Family physicians possess unique attitudes, skills, and knowledge which qualify them to provide continuing and comprehensive medical care to each hospital patient regardless of sex, age or medical problem. They regularly act as the hub of medical care in the hospital, coordinating care and advice between other specialists.
Family physicians can choose to be dedicated inpatient physicians, or hospitalists, on a full-time or rotating basis, depending on the demand and level of inpatient care needed. Family physicians with hospital privileges can offer continuous care to their patients during hospital stays.
Because family physicians care for all people—regardless of sex, age or disease state—they are uniquely prepared to address a myriad of health issues under a broad range of circumstances, including in areas where resources are scarce or in extreme conditions such as those following a natural disaster. Family medicine’s emphasis on community and public health also enables family physicians to do a community assessment in addressing needs.

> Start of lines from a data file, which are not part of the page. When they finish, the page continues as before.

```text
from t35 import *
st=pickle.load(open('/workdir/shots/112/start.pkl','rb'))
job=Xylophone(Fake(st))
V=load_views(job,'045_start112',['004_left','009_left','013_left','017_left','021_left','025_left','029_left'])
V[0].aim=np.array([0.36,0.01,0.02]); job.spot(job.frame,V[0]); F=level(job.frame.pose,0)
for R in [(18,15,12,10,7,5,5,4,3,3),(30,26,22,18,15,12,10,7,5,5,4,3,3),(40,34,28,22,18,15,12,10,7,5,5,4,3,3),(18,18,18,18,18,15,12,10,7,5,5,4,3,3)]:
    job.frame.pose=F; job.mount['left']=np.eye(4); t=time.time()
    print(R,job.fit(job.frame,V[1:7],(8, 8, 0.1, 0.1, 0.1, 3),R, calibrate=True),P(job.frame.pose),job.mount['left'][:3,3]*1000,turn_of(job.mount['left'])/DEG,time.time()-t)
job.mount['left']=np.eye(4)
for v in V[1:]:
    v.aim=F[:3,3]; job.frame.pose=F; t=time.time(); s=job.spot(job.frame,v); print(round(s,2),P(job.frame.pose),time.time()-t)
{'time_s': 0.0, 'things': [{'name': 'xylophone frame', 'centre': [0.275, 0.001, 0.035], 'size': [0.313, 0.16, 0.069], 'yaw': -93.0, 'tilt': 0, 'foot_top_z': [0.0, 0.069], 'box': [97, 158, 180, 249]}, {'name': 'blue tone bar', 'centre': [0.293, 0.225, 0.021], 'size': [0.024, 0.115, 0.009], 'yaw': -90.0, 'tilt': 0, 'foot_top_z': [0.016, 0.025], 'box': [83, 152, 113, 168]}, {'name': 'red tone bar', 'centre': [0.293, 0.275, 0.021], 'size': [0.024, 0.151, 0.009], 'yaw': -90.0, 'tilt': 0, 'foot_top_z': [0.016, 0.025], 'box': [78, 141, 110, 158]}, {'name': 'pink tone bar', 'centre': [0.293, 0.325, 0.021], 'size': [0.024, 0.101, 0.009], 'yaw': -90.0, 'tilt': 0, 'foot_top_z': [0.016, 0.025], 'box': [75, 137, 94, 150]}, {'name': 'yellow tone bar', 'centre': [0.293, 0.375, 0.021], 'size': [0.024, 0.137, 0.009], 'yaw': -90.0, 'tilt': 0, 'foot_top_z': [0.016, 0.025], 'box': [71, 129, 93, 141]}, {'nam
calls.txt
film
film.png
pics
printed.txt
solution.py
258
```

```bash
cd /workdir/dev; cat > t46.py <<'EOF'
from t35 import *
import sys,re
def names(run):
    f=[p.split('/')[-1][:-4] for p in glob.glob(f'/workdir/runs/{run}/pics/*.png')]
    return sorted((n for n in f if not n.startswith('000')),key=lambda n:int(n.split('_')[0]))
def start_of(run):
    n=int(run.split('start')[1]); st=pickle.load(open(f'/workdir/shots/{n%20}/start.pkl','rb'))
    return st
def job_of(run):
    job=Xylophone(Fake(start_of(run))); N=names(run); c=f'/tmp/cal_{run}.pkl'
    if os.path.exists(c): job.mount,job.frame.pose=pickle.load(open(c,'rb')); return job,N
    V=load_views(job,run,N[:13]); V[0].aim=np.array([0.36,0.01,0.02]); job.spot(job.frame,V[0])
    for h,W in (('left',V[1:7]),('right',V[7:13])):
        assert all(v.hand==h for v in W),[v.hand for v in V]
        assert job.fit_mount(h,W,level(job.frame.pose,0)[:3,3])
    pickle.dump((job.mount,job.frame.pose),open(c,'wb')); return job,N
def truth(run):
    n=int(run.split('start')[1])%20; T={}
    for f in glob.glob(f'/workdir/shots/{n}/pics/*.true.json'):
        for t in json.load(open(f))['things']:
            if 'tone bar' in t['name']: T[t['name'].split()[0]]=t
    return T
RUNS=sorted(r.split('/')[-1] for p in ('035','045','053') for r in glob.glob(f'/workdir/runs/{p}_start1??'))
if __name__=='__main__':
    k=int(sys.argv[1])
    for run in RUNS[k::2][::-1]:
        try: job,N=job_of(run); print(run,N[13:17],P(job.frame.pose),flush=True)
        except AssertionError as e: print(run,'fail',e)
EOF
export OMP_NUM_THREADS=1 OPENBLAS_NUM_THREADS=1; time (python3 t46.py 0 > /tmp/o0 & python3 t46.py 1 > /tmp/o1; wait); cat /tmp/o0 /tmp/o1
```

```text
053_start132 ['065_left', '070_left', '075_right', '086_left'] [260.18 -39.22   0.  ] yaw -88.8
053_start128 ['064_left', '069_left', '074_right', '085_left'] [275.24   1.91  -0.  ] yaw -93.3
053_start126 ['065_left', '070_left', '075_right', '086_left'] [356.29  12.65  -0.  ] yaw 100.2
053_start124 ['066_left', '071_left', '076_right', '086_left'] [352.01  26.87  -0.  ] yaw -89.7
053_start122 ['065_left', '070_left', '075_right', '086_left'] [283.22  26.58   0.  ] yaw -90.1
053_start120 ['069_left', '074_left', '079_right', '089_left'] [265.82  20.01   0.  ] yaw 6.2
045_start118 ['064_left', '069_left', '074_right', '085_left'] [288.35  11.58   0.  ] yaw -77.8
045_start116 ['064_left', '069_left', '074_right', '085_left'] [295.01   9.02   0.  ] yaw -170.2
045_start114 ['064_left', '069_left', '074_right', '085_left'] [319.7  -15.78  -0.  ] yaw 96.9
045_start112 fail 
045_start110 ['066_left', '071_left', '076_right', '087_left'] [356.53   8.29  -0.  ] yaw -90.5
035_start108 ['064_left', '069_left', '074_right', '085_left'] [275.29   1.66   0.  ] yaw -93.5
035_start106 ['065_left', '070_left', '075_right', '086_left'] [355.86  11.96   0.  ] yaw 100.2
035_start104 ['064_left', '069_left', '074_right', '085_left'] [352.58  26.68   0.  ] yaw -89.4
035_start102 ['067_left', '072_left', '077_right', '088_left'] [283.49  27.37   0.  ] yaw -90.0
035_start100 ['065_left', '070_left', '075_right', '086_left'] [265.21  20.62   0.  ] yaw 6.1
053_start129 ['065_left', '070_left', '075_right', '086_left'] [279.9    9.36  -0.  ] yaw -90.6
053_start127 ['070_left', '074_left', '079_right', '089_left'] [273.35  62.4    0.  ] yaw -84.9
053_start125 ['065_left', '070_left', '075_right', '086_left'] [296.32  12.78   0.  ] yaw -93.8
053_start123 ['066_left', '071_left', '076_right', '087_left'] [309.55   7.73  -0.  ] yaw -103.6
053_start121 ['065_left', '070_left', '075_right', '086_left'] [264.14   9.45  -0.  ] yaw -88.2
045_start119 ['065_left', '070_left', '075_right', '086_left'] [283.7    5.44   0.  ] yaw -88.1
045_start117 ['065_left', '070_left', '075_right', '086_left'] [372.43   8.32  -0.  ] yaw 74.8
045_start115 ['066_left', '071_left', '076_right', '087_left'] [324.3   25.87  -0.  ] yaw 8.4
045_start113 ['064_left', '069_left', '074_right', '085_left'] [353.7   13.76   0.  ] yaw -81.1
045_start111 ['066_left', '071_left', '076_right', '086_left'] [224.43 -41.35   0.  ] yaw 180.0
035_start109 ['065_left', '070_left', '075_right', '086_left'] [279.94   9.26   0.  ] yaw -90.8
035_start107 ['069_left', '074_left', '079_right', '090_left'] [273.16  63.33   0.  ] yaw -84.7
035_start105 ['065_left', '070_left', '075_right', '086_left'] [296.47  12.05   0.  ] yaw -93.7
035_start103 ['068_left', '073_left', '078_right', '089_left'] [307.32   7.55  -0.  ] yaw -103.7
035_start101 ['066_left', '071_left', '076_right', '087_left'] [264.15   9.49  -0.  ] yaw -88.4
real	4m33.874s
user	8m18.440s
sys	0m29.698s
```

All family physicians are trained in obstetrics, and some offer a full scope of maternity care services, encompassing pre- and post-natal care as well as deliveries (including caesarean). In underserved or rural areas, the provision of maternity care may be an essential service that family physicians provide.
Many physicians choose to join the National Health Service Corps, which places primary care physicians in medically underserved (often rural) areas, or the Indian Health Service, where physicians currently provide health services to approximately 1.5 million American Indians and Alaska Natives who belong to more than 557 federally recognized tribes in 35 states. Some family physicians consult on grant projects, lead working groups or guide task forces to look at disease epidemiology, health promotion, and disparities research. Other family physicians pursue additional training in public health (a Master’s degree or PhD) to become medical directors in county or state health departments.
Family physicians are trained to perform a number of office procedures, including: maternity-related procedures, procedures related to family planning and early pregnancy evaluation and management, colonoscopies, endoscopies, IUD placement, colposcopies, skin biopsies, suturing lacerations, vasectomies, and more.
Research is an important component of family medicine. Some family physicians collect data about the patients and communities they serve, exploring specific clinical problems or the way in which primary care is organized and delivered. Others may seek opportunities to do research on a full-time basis, as primary investigators of federally funded projects and/or in research positions in academic settings.
A growing interest in sports medicine has led some family physicians to take on the role of team physician for various sports from local high schools to the college and professional levels. Family physicians are well suited to this area because of their ability to treat orthopedic as well as general medical problems. The AAFP encourages family physicians to serve as sports medicine doctors in their communities, and many family medicine residencies sponsor sports medicine fellowships as well.